The facts matter when debating settlements, and advocates of settlement activity shouldn't be allowed to cherry-pick the facts to suit their agenda.

Yes, settlement construction takes up only a small part of the West Bank, but settlements control almost half of the West Bank's territory -- spread across the entire length and breadth of the West Bank, connected by dedicated infrastructure and bolstered throughout by the Israeli army. They have exclusive authority over almost half the land and form a network of control that makes normal Palestinian life and development virtually impossible throughout the approximately 90 percent of the West Bank on which settlements have not (yet) been physically built.

To understand this better, think about a prison. The area dedicated to guards in any prison is relatively tiny, compared to the areas dedicated to prisoners. But this has nothing to do with who controls the prison. What is important is the guards' ability to use their presence in strategic locations and their overwhelming authority to project control into the entirety of the area.

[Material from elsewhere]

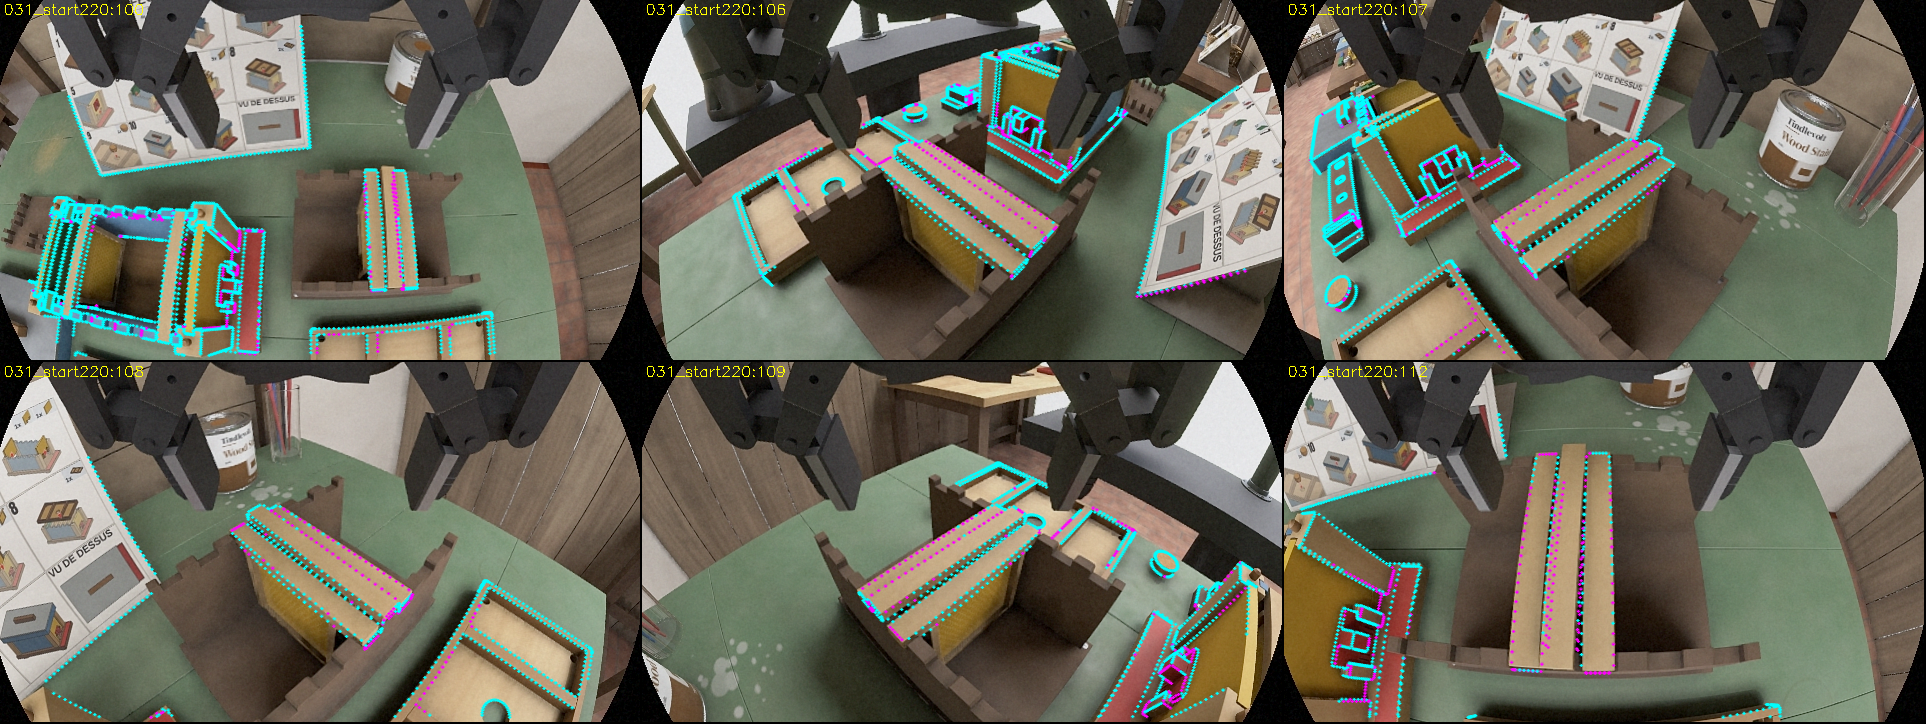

Finally, settler defenders who raise the 1 percent factoid are, ironically, overlooking the figure's real meaning: that despite decades of government investment and preferential support, the West Bank settlement enterprise has failed in every way, except as an effort to block peace. Looking at the numbers, one has to wonder how much different a position Israel would be in today -- economically, politically, diplomatically, and in terms of security -- if successive Israeli governments hadn't poured millions of shekels into this self-defeating enterprise. An enterprise they continue to subsidize today, even as it undeniably poses an existential threat to Israel's viability as a Jewish state and a democracy.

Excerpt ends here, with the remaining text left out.